As a Senior Data Product Manager, you will drive the development and innovation of Komodo's core data products. You'll partner with engineering leadership to craft technical strategy based on deep platform and customer understanding, working closely with the product principal and commercial teams to document use cases, create requirements, and design evaluation criteria. Your responsibilities include sprint management, ensuring team efficiency, and fostering cross-functional collaboration.
Key expectations include developing fluency in the company's data through a customer lens, leading discovery into customer use cases and building evidence-based perspectives on competitive positioning, shipping marked improvements to core data products, identifying and validating new product opportunities, building a prioritized evidence-backed backlog, and earning trust as a thought partner to Data Engineering and commercial teams.

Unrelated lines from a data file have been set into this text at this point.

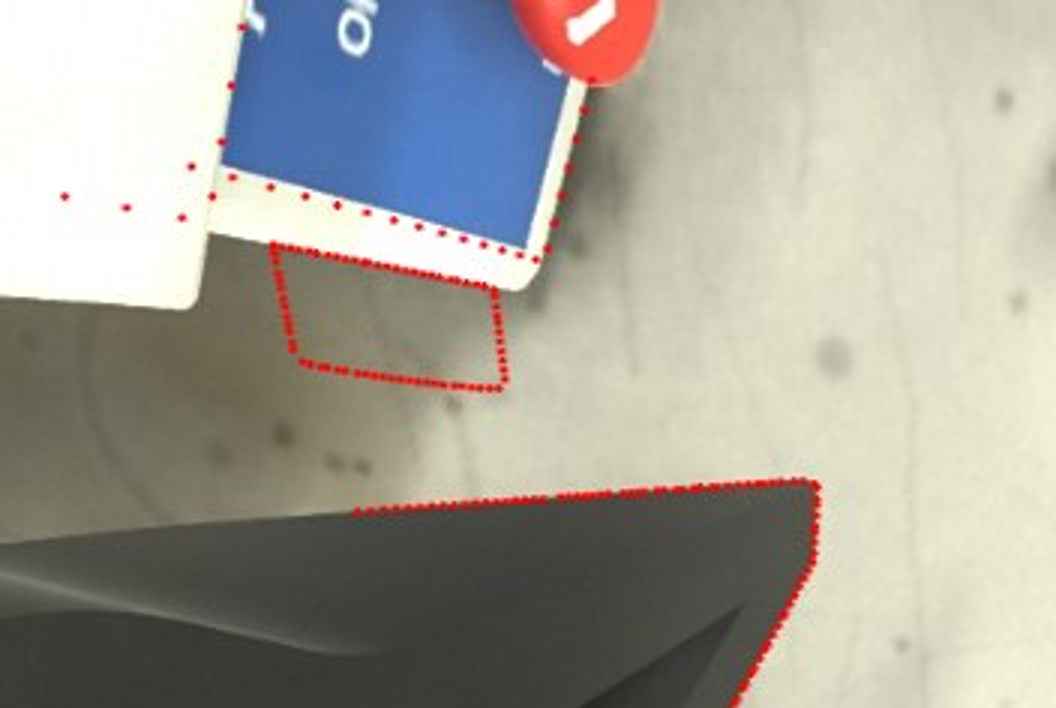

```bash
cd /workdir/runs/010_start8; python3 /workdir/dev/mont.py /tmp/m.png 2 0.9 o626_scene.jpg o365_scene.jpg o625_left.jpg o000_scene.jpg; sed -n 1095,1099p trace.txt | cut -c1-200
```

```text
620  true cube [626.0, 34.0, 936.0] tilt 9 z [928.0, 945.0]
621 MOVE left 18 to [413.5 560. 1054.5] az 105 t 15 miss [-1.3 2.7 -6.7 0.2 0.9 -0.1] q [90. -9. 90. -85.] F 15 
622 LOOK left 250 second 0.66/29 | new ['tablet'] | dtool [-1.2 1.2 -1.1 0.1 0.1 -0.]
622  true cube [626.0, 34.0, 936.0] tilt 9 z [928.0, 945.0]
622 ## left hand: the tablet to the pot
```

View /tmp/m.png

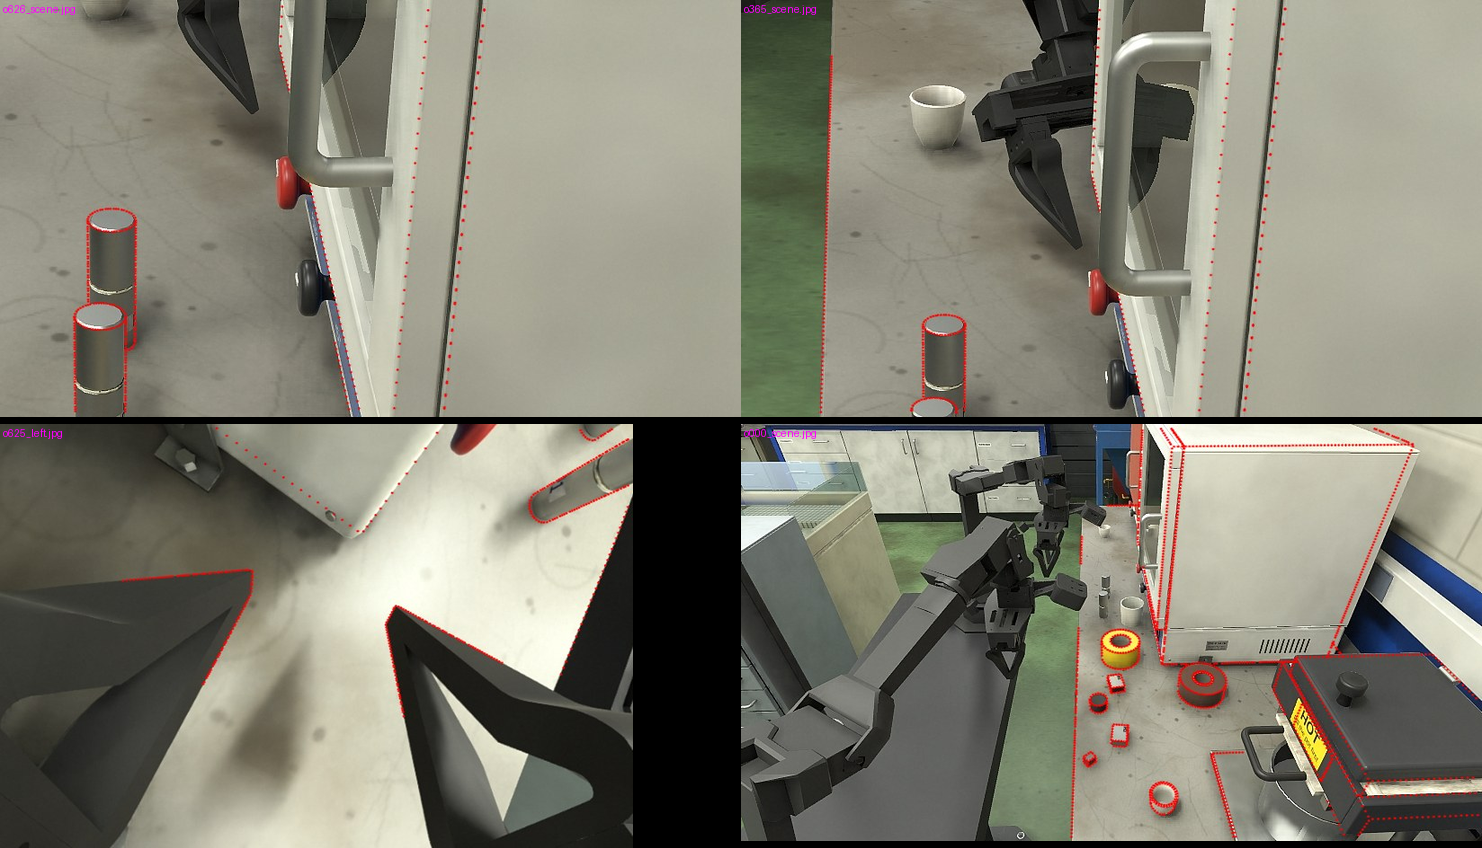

You should bring experience in data-focused roles at B2B technology or software companies, with prior product management experience strongly preferred. Real technical depth is essential—you'll need to write and understand SQL, reason about data models and pipelines, and engage substantively with engineers on technical tradeoffs. Working knowledge of statistical data analysis concepts, experience with US healthcare data, and understanding of life sciences team needs are important. You're curious about how data systems are built and where they break, with a bias toward simple solutions and the patience to work through ambiguous problems. You excel at breaking conceptual goals into actionable pieces with clear definitions of done and good. Finally, you should be fluent with AI tools as part of your workflow, using them to explore datasets, prototype concepts, draft requirements, and challenge your own reasoning.